Изменить стиль страницы

Ширин посмотрела на него испуганно.

— Не бойся, — сказал он. — Снежки не камни. Только кидай не очень сильно, а то мне давеча в морду попало, так, доложу тебе, как кулаком въехали. Дщерь моя атлетическая. Вперед, не трусь.

Она отошла, слепила снежок, и решила, что подождет, пока Гостемил бросит первый, но в этот момент снежок, брошенный Сметкой, попал ей в ухо и шею, и часть снега ссыпалась за рубаху и обожгла холодом спину.
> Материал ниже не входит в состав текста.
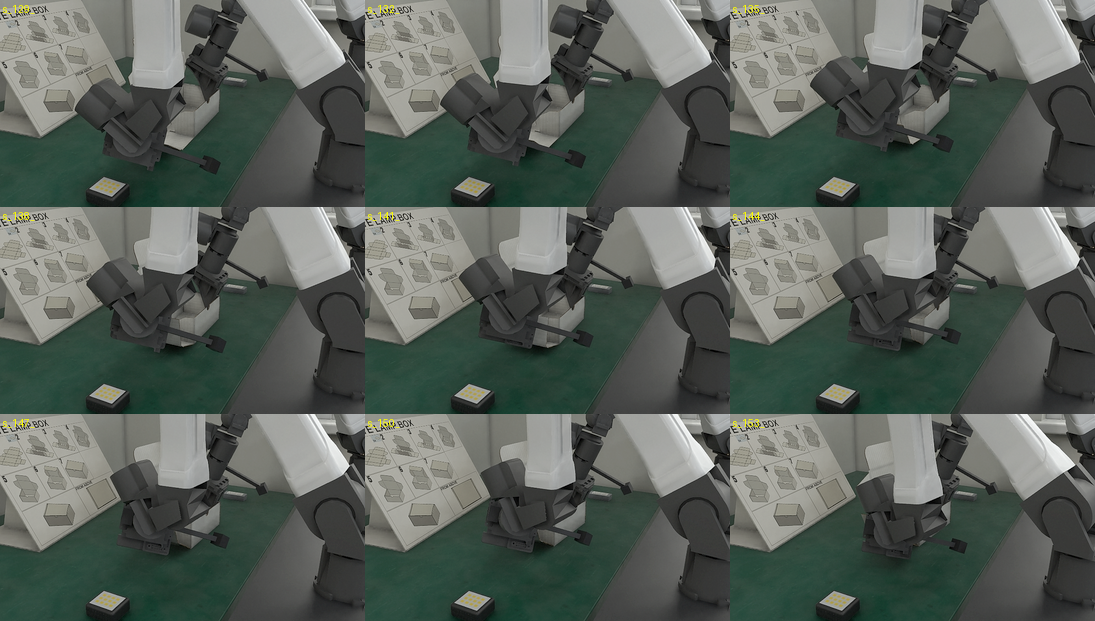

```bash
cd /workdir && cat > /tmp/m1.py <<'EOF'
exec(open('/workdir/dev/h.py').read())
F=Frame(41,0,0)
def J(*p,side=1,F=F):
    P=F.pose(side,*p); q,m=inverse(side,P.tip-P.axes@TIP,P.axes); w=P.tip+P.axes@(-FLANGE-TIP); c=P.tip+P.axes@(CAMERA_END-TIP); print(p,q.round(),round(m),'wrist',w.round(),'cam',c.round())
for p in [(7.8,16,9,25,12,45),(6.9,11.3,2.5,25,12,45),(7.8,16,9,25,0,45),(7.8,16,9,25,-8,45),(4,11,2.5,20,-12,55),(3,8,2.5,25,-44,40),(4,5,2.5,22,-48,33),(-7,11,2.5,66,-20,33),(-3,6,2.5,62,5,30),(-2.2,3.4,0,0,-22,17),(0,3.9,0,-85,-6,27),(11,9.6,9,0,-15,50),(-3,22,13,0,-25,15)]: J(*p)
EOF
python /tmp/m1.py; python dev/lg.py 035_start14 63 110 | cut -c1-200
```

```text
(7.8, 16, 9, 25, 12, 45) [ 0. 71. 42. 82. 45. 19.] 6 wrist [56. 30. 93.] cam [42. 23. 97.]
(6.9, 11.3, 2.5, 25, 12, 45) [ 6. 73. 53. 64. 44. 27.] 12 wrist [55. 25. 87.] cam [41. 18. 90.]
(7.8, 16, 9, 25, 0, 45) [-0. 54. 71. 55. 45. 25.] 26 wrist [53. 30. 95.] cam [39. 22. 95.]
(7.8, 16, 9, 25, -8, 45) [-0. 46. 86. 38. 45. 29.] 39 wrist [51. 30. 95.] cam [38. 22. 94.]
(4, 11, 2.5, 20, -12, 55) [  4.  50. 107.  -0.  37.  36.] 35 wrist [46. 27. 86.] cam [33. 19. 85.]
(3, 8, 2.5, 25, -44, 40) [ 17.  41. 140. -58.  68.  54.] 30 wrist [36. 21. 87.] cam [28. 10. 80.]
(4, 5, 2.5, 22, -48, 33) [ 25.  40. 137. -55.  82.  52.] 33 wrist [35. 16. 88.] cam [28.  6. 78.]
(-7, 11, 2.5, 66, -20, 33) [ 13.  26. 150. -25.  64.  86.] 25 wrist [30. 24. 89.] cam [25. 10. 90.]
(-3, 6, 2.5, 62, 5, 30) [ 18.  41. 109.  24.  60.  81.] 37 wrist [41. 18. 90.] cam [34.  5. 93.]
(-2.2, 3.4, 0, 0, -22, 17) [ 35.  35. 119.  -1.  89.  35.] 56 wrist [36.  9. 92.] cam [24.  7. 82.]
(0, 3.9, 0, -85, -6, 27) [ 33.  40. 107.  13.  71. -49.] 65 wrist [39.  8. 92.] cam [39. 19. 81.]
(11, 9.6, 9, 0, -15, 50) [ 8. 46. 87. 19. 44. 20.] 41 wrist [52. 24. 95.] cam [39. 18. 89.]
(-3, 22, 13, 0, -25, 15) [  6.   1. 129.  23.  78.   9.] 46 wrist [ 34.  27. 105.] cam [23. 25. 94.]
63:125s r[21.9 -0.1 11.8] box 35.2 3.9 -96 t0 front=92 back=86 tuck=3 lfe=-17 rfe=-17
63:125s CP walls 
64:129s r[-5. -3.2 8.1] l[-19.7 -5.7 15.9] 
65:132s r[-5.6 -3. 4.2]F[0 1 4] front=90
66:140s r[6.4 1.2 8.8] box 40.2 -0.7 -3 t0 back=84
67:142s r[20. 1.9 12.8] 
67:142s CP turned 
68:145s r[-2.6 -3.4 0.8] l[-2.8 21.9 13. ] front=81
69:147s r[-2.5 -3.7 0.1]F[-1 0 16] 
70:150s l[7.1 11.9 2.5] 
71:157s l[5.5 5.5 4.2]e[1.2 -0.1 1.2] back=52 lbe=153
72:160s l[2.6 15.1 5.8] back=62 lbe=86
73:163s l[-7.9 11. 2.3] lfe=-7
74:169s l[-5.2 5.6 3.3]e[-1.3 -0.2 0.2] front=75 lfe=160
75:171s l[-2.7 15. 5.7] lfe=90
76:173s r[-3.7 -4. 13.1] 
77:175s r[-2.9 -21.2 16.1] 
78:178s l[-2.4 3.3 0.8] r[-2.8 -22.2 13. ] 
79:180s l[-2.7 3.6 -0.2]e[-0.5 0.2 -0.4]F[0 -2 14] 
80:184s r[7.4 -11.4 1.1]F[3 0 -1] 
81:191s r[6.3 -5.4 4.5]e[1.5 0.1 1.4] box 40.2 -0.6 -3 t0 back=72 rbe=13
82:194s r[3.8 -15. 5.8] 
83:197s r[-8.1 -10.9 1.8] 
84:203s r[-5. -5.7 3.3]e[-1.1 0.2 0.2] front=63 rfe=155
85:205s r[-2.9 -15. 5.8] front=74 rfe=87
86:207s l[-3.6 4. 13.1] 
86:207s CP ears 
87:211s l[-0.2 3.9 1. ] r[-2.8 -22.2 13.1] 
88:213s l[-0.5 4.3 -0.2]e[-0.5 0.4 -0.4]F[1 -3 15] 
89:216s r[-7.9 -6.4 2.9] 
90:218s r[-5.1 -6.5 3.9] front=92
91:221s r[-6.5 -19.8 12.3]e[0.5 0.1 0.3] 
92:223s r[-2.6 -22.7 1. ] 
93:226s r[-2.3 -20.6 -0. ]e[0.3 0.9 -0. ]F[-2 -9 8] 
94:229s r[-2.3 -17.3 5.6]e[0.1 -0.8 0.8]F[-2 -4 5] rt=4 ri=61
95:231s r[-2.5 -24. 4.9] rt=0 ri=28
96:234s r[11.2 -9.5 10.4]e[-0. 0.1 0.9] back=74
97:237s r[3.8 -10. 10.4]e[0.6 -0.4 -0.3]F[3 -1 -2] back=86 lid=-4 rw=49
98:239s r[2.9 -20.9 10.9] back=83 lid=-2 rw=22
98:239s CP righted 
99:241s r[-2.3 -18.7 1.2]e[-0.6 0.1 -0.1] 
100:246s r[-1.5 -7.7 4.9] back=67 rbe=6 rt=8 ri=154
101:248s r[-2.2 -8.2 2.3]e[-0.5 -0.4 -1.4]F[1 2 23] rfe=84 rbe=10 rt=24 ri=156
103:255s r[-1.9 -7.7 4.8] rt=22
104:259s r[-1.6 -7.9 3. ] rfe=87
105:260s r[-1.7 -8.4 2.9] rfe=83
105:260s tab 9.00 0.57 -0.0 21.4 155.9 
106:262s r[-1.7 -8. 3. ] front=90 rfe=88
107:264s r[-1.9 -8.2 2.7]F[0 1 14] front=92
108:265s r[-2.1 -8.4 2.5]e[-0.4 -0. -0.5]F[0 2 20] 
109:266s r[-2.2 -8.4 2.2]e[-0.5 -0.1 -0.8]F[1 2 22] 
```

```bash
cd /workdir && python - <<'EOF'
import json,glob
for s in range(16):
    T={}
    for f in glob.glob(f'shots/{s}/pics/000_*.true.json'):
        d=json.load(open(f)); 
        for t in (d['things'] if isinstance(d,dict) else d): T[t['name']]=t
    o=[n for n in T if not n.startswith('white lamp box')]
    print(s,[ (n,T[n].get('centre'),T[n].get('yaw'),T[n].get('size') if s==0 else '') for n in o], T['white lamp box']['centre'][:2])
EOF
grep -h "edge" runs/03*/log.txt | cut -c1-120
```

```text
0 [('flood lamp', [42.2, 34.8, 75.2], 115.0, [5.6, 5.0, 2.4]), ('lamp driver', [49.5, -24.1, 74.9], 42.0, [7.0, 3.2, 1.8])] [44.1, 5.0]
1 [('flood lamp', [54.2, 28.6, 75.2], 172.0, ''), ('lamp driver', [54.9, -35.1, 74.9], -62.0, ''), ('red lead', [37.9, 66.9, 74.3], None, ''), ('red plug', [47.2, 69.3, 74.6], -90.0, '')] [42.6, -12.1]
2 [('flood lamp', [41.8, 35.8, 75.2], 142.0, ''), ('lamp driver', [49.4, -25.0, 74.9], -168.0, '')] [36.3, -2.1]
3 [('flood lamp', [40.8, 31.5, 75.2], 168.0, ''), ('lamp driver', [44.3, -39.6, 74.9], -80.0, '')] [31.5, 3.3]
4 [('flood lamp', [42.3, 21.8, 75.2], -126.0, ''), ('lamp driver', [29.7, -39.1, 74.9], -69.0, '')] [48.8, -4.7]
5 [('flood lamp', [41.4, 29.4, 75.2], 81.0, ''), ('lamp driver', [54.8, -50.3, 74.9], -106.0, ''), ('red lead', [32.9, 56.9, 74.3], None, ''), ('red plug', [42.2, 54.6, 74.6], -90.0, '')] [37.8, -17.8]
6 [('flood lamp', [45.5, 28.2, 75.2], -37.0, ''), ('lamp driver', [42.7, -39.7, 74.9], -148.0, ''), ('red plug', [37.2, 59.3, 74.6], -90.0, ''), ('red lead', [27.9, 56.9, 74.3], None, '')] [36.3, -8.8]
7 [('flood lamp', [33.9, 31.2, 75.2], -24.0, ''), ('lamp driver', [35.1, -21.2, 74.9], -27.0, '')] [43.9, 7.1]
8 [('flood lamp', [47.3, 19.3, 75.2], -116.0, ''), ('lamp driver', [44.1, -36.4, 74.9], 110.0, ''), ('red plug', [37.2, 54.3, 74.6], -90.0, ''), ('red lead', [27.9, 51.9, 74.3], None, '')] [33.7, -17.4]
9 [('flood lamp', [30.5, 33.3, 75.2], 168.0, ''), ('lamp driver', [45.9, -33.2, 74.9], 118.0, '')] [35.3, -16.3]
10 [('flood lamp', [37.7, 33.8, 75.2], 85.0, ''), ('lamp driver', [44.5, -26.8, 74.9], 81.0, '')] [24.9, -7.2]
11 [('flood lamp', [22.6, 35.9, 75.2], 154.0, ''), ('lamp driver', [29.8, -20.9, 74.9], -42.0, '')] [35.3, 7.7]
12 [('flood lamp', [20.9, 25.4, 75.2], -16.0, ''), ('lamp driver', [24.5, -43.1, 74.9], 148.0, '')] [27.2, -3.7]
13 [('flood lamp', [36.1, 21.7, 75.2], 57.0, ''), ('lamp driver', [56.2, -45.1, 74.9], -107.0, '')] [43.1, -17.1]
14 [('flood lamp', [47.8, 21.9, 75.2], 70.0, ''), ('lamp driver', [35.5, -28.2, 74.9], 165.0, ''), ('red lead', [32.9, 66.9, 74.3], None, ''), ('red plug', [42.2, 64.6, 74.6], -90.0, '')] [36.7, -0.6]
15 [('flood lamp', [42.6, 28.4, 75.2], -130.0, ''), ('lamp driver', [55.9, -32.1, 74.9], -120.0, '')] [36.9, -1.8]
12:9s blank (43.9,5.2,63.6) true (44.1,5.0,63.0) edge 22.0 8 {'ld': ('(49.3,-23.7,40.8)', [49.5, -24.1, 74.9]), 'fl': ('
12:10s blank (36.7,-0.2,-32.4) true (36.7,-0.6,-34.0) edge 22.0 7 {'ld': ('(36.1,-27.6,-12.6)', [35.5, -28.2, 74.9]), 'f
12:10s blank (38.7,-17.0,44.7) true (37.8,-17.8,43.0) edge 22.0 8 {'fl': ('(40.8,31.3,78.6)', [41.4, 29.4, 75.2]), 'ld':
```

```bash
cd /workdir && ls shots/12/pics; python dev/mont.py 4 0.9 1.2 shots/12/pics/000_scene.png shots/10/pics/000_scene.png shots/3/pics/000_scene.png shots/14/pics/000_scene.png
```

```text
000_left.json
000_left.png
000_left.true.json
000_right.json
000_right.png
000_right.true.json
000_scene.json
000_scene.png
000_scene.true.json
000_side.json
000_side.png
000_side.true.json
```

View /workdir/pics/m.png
Ширин рассвирепела и бросила свой снежок в Сметку, а в это время Гудрун метнула в Гостемила целый ком.

— Дочка, на помощь! — крикнул Гостемил.

И вчетвером они принялись отчаянно и быстро швырять друг в друга снежками. И все смеялись.

Распаренная, с горящими щеками, Ширин не забыла — отошла по окончании игры чуть в сторону и сказала тихо,

— Спасибо Тебе, — по-арабски, а затем на всякий случай повторила по-славянски.

— Какие кроги нынче открыты? — подумал вслух Гостемил. — Нам всем срочно нужно позавтракать!

Чета Голубкиных и Моровичи, отец и дочь, отправились на поиски открытого крога. И через четыре квартала таковой нашли — прямо на Боричевом Спуске. Крог этот содержала толстая пожилая саксонка. Женщина практичная, едва прослышав о беспорядках, она сразу наняла себе шестерых дюжих парней с боевым опытом, хорошо им заплатила, и пообещала столько же, если они сохранят крог в целости до окончания беспорядков.

Посетителей было несколько. В печи весело горел огонь. Голубкины и Моровичи облюбовали добротный дубовый стол рядом с печью.

Яичница по-житомирски с корбуками и ветчиной, приправленная сыром, укропом, мелко порезанными огурцами, луком, и соусом из перца и сечки невероятно понравилась Ширин. От вина она отказалась, но решила попробовать хлебный квас, и он ей понравился не меньше яичницы.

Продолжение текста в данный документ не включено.